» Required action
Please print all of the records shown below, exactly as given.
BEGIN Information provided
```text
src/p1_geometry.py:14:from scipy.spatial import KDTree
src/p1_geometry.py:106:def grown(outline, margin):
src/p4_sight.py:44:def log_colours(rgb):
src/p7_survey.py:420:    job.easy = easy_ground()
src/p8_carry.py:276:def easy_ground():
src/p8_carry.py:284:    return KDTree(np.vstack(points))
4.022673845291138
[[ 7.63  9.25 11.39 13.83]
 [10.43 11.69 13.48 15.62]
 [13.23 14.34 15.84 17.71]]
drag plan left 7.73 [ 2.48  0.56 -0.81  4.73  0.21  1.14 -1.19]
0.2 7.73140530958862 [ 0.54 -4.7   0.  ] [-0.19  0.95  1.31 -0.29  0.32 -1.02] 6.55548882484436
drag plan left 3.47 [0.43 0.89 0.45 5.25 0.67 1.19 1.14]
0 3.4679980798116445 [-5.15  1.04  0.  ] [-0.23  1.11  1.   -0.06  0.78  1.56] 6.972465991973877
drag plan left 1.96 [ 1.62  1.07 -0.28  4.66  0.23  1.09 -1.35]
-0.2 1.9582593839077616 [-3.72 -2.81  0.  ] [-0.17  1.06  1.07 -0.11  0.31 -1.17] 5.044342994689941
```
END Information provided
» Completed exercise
```text
src/p1_geometry.py:14:from scipy.spatial import KDTree
src/p1_geometry.py:106:def grown(outline, margin):
src/p4_sight.py:44:def log_colours(rgb):
src/p7_survey.py:420:    job.easy = easy_ground()
src/p8_carry.py:276:def easy_ground():
src/p8_carry.py:284:    return KDTree(np.vstack(points))
4.022673845291138
[[ 7.63  9.25 11.39 13.83]
 [10.43 11.69 13.48 15.62]
 [13.23 14.34 15.84 17.71]]
drag plan left 7.73 [ 2.48  0.56 -0.81  4.73  0.21  1.14 -1.19]
0.2 7.73140530958862 [ 0.54 -4.7   0.  ] [-0.19  0.95  1.31 -0.29  0.32 -1.02] 6.55548882484436
drag plan left 3.47 [0.43 0.89 0.45 5.25 0.67 1.19 1.14]
0 3.4679980798116445 [-5.15  1.04  0.  ] [-0.23  1.11  1.   -0.06  0.78  1.56] 6.972465991973877
drag plan left 1.96 [ 1.62  1.07 -0.28  4.66  0.23  1.09 -1.35]
-0.2 1.9582593839077616 [-3.72 -2.81  0.  ] [-0.17  1.06  1.07 -0.11  0.31 -1.17] 5.044342994689941
```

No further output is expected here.